Inversion probabiliste bayésienne en analyse d'incertitude
Auteur / Autrice : | Shuai Fu |
Direction : | Gilles Celeux |
Type : | Thèse de doctorat |
Discipline(s) : | Mathématiques |
Date : | Soutenance le 14/12/2012 |
Etablissement(s) : | Paris 11 |
Ecole(s) doctorale(s) : | Ecole doctorale Mathématiques de la région Paris-Sud (1992-2015 ; Orsay) |
Partenaire(s) de recherche : | Laboratoire : Laboratoire de mathématiques d'Orsay (1998-....) |
Jury : | Président / Présidente : Lucien Birgé |
Examinateurs / Examinatrices : Gilles Celeux, Lucien Birgé, Jean-Michel Marin, Bruno Sudret, Nicolas Bousquet, Mathieu Couplet | |
Rapporteurs / Rapporteuses : Jean-Michel Marin, Bruno Sudret |
Résumé
Ce travail de recherche propose une solution aux problèmes inverses probabilistes avec des outils de la statistique bayésienne.

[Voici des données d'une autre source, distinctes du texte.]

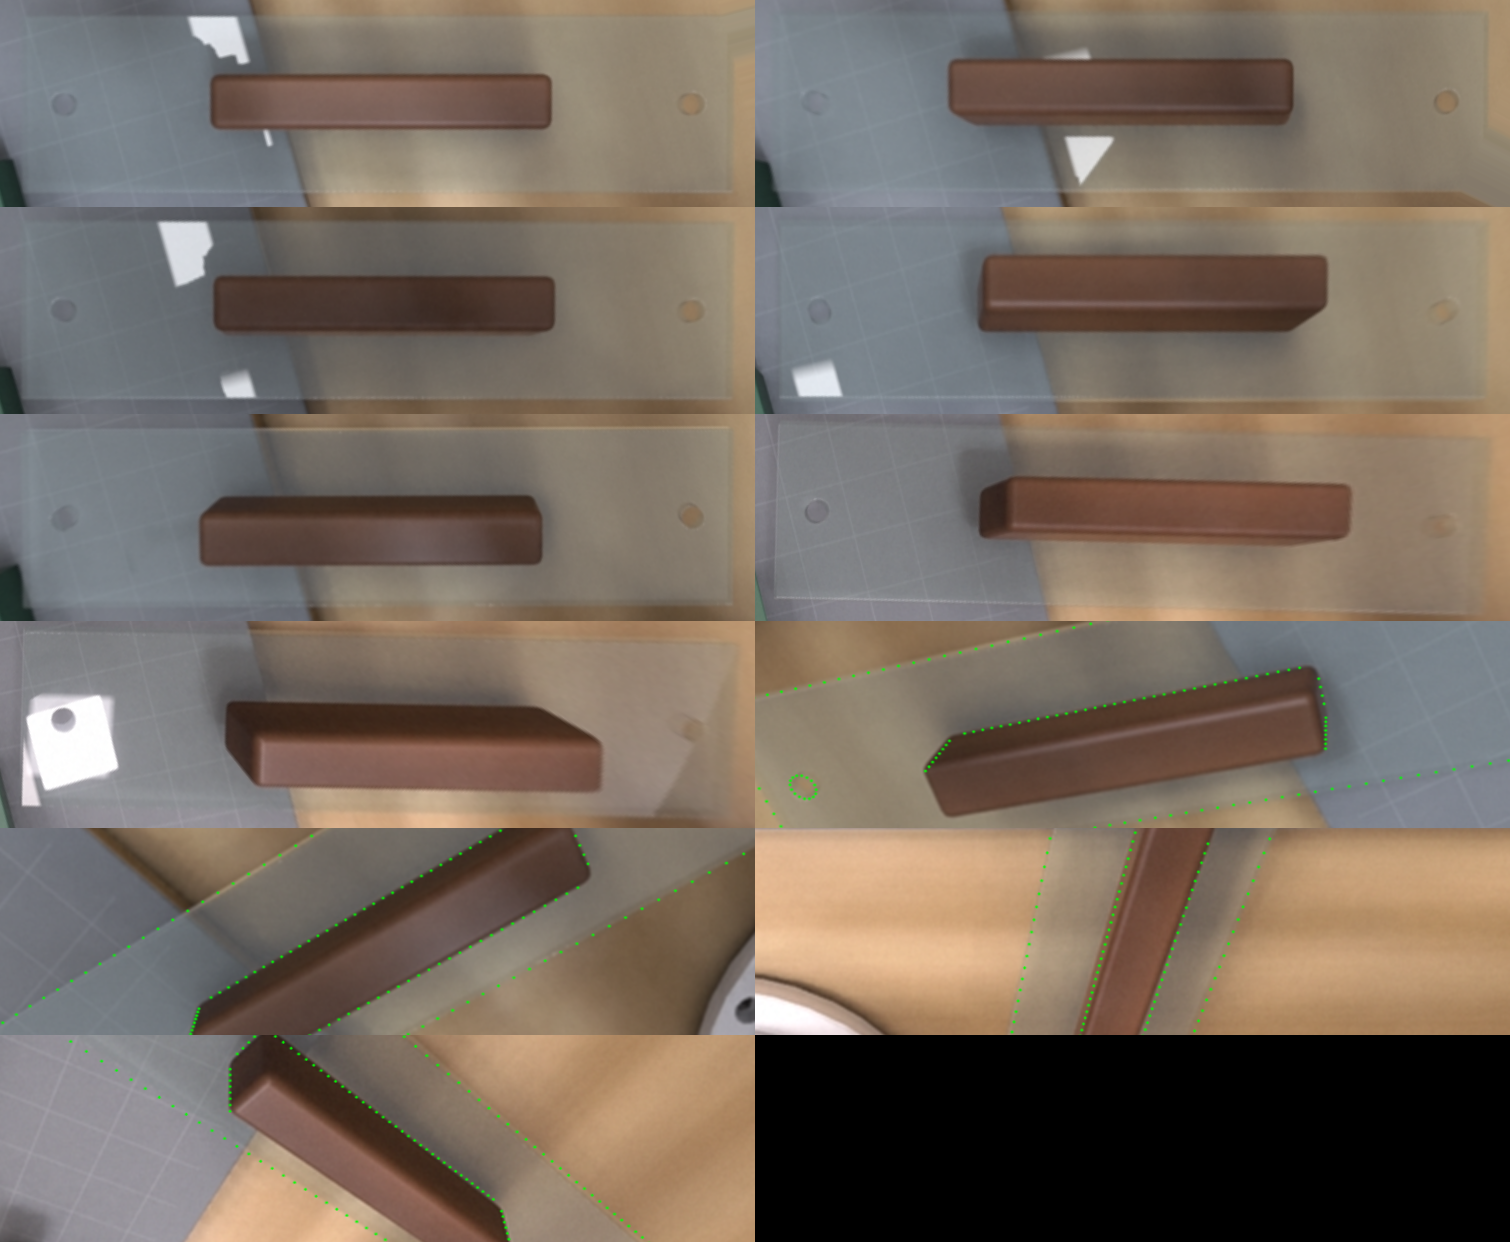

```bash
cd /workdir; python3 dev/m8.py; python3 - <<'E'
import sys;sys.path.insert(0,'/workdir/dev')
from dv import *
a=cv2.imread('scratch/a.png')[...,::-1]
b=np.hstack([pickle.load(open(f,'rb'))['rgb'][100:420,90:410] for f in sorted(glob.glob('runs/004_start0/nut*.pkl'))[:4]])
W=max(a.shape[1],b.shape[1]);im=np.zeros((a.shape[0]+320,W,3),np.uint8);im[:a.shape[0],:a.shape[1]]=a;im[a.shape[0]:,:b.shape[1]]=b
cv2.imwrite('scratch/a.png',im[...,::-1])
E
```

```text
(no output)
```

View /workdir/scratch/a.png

Le problème inverse considéré est d'estimer la distribution d'une variable aléatoire non observée X à partir d'observations bruitées Y suivant un modèle physique coûteux H. En général, de tels problèmes inverses sont rencontrés dans le traitement des incertitudes. Le cadre bayésien nous permet de prendre en compte les connaissances préalables d'experts en particulier lorsque peu de données sont disponibles. Un algorithme de Metropolis-Hastings-within-Gibbs est proposé pour approcher la distribution a posteriori des paramètres de X avec un processus d'augmentation des données. A cause d'un nombre élevé d'appels, la fonction coûteuse H est remplacée par un émulateur de krigeage (métamodèle). Cette approche implique plusieurs erreurs de natures différentes et, dans ce travail,nous nous attachons à estimer et réduire l'impact de ces erreurs. Le critère DAC a été proposé pour évaluer la pertinence du plan d'expérience (design) et le choix de la loi apriori, en tenant compte des observations. Une autre contribution est la construction du design adaptatif adapté à notre objectif particulier dans le cadre bayésien. La méthodologie principale présentée dans ce travail a été appliquée à un cas d'étude en ingénierie hydraulique.